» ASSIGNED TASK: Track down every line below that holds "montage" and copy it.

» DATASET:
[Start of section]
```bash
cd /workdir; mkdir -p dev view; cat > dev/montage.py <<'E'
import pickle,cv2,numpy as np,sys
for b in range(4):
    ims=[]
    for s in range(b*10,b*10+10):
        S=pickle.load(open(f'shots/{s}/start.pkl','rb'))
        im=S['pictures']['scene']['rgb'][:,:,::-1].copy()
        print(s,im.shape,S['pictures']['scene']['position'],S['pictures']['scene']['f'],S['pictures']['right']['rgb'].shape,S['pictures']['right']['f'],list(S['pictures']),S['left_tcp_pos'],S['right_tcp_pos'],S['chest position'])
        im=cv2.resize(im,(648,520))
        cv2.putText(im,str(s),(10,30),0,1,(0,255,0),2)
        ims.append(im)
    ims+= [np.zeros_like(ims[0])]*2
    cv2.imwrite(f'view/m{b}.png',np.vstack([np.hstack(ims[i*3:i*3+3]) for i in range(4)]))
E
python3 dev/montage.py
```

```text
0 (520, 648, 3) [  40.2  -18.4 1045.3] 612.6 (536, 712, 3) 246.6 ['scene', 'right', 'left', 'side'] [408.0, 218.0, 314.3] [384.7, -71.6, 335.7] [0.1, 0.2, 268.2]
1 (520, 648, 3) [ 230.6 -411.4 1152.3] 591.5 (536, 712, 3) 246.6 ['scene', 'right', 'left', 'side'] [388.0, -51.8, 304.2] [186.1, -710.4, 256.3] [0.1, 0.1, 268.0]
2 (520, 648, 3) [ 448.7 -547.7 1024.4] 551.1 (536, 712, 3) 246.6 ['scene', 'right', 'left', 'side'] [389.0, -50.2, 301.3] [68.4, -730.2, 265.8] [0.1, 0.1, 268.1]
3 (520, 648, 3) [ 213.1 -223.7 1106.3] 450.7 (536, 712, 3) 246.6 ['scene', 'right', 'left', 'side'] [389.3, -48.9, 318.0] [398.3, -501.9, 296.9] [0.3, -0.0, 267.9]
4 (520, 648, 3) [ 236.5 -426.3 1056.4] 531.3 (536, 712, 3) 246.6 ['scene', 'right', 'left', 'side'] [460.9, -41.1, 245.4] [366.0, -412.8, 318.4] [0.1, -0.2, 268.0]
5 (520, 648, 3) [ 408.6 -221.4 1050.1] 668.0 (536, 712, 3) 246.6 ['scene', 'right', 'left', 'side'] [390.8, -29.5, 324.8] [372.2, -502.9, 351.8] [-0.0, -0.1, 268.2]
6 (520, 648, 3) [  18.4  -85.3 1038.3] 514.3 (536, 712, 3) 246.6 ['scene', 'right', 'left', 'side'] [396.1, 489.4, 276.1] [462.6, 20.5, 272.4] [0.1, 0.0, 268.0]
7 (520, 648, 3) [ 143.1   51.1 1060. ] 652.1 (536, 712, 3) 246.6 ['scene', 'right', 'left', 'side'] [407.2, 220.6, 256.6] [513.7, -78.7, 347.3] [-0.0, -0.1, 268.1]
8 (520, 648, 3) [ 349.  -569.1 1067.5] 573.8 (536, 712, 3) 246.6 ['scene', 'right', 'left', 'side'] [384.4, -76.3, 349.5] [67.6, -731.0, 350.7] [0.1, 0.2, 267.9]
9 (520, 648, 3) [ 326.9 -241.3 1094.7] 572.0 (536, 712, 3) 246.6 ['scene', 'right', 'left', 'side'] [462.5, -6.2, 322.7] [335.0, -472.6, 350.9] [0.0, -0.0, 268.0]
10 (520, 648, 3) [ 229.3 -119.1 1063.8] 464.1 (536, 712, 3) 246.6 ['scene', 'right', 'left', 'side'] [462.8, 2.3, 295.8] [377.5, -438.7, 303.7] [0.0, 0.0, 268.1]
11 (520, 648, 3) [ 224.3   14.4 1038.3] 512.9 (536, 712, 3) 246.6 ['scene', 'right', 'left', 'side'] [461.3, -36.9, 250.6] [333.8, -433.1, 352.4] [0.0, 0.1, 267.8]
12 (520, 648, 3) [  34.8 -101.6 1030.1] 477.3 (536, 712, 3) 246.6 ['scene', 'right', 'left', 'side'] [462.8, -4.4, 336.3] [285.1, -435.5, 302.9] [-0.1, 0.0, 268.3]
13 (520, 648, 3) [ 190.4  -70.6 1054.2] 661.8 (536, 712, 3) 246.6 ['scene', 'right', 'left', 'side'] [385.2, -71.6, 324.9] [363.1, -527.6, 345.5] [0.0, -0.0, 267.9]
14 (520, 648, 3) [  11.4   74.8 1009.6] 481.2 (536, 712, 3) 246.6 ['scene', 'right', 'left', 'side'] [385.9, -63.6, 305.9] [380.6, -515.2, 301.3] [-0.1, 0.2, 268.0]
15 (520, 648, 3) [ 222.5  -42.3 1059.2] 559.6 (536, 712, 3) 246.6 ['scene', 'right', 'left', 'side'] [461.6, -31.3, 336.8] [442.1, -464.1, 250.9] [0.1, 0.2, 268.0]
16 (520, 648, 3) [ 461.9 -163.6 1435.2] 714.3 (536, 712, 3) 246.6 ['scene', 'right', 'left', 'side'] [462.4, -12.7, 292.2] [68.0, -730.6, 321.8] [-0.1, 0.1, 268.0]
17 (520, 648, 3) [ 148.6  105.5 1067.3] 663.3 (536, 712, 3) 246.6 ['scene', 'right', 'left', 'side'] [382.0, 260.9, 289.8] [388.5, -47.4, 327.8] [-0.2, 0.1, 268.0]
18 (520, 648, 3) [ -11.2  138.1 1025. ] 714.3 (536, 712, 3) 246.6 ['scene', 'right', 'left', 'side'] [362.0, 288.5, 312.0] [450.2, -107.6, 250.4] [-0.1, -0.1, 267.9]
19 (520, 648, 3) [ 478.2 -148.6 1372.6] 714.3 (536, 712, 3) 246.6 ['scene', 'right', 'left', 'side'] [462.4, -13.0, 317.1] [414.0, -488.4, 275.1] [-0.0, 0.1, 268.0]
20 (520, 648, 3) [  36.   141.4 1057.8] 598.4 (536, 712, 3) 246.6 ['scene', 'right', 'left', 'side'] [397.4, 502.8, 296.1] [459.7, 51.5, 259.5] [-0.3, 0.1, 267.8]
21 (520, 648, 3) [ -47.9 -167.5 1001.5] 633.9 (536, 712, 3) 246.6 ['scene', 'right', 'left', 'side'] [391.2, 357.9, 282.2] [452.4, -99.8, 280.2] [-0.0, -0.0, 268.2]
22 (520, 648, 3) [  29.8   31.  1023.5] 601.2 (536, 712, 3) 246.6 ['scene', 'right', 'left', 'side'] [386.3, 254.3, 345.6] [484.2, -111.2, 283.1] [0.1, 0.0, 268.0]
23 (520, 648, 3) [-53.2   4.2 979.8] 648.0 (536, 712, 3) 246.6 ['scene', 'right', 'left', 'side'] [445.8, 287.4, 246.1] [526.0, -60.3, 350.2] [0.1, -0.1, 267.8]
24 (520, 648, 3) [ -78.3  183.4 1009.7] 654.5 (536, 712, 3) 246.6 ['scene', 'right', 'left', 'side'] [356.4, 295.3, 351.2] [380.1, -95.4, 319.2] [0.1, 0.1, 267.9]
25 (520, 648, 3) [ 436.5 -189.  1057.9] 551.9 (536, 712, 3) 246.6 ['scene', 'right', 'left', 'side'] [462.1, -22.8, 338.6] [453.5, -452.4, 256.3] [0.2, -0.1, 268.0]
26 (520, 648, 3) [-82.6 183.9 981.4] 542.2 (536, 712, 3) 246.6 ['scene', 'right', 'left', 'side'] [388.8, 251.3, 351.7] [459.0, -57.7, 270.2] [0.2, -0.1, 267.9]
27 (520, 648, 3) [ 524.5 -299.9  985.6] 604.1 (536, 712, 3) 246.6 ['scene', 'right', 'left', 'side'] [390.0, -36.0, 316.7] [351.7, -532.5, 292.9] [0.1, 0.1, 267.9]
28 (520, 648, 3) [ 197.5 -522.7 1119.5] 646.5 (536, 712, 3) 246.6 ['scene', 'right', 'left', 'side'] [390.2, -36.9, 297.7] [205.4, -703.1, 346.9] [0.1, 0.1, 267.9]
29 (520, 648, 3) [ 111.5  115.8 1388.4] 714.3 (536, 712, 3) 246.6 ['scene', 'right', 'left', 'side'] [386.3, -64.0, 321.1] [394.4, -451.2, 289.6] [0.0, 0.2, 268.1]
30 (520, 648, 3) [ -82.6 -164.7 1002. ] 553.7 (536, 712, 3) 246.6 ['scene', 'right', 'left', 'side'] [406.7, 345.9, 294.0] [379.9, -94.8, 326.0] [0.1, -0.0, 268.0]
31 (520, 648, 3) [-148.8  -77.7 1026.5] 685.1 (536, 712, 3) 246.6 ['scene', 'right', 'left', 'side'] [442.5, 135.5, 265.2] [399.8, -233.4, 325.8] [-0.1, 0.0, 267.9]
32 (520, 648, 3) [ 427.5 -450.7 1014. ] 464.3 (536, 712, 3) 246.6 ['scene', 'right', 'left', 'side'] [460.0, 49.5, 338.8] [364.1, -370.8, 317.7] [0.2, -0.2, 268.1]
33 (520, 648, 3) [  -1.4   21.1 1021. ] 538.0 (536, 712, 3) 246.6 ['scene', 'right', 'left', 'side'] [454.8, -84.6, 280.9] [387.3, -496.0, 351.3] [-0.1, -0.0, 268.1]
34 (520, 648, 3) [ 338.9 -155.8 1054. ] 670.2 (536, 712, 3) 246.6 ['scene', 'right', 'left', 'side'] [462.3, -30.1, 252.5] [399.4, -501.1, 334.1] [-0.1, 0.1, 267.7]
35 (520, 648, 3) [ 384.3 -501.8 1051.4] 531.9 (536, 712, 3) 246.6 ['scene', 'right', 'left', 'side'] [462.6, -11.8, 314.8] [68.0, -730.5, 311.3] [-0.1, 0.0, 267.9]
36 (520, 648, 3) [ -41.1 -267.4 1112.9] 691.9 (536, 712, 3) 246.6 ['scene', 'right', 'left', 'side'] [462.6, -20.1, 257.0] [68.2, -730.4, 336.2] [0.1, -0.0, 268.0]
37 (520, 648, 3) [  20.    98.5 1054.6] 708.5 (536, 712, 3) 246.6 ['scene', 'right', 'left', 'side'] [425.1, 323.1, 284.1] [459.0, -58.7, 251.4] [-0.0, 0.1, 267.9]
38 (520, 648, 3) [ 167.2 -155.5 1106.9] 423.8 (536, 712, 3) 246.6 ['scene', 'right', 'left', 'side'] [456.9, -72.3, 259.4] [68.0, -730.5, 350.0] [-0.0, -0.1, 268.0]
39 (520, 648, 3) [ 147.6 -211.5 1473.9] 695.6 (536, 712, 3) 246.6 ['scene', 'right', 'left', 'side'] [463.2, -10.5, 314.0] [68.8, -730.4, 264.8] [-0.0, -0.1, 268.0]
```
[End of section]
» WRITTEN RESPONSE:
cd /workdir; mkdir -p dev view; cat > dev/montage.py <<'E'
python3 dev/montage.py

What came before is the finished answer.